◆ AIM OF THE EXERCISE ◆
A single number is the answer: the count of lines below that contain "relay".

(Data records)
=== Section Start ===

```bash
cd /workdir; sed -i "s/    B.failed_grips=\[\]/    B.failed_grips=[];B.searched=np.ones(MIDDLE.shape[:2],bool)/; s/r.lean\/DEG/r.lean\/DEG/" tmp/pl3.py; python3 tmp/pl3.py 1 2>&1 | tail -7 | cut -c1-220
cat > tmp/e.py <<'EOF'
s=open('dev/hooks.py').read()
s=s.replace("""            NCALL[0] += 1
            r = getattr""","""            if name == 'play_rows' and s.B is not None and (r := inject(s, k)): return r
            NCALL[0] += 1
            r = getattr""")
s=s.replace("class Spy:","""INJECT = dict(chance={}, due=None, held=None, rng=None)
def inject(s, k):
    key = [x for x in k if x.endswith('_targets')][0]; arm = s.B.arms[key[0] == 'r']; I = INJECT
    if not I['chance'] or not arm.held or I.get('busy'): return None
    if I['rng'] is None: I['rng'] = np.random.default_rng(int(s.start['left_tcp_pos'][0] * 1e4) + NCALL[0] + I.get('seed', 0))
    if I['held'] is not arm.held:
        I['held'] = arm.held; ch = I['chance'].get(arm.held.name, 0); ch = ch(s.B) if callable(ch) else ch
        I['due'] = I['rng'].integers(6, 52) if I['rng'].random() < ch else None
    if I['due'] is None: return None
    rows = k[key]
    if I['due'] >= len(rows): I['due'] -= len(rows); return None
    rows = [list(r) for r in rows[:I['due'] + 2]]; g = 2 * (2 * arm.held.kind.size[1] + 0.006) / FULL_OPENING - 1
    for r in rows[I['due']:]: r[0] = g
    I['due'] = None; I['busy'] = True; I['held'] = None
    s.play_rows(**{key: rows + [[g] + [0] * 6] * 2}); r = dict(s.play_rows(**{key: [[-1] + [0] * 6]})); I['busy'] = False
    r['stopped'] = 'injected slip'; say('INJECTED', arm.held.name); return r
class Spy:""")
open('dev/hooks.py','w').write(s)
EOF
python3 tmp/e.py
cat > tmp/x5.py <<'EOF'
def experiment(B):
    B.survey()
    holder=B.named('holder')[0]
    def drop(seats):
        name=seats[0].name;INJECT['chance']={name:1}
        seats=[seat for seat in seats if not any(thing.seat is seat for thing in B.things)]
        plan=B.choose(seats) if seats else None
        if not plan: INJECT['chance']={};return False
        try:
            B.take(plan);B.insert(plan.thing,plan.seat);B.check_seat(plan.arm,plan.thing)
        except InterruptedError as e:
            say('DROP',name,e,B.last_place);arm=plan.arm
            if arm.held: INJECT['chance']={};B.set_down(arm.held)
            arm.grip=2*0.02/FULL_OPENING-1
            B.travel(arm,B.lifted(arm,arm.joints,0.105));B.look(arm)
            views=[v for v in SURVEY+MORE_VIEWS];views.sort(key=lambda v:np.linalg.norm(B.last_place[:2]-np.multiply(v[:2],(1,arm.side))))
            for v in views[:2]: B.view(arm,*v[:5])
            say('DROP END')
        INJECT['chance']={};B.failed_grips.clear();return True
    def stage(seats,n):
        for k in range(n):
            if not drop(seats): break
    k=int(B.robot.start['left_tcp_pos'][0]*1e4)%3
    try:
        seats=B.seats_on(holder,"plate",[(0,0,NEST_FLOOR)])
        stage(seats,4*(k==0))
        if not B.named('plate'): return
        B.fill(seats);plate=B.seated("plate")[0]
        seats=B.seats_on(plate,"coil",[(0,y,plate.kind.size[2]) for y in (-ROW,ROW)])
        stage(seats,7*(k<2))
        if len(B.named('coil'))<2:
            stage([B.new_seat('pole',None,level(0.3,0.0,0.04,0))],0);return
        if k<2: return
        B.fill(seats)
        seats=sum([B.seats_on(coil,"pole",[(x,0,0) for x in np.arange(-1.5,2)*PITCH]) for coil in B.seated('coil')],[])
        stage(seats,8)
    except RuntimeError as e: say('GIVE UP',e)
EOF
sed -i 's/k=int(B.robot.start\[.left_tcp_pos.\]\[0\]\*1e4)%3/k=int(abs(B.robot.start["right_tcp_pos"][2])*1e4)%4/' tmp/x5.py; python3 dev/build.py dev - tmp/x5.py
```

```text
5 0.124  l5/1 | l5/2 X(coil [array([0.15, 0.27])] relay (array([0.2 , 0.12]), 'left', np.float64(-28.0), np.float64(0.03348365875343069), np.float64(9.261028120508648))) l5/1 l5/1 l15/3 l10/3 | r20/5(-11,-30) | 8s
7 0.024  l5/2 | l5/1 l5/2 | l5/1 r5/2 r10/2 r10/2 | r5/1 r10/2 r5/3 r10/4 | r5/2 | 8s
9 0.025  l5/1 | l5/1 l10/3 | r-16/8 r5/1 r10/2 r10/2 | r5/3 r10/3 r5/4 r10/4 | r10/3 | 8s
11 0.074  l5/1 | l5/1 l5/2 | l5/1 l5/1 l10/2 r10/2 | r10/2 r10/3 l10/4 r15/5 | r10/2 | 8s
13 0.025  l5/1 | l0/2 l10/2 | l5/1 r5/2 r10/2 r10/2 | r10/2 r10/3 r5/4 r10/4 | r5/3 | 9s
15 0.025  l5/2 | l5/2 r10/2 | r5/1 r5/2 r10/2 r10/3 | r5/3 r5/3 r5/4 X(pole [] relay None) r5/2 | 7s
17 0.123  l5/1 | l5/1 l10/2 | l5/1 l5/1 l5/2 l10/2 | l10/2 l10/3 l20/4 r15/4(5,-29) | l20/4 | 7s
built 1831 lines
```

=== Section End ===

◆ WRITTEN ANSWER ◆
2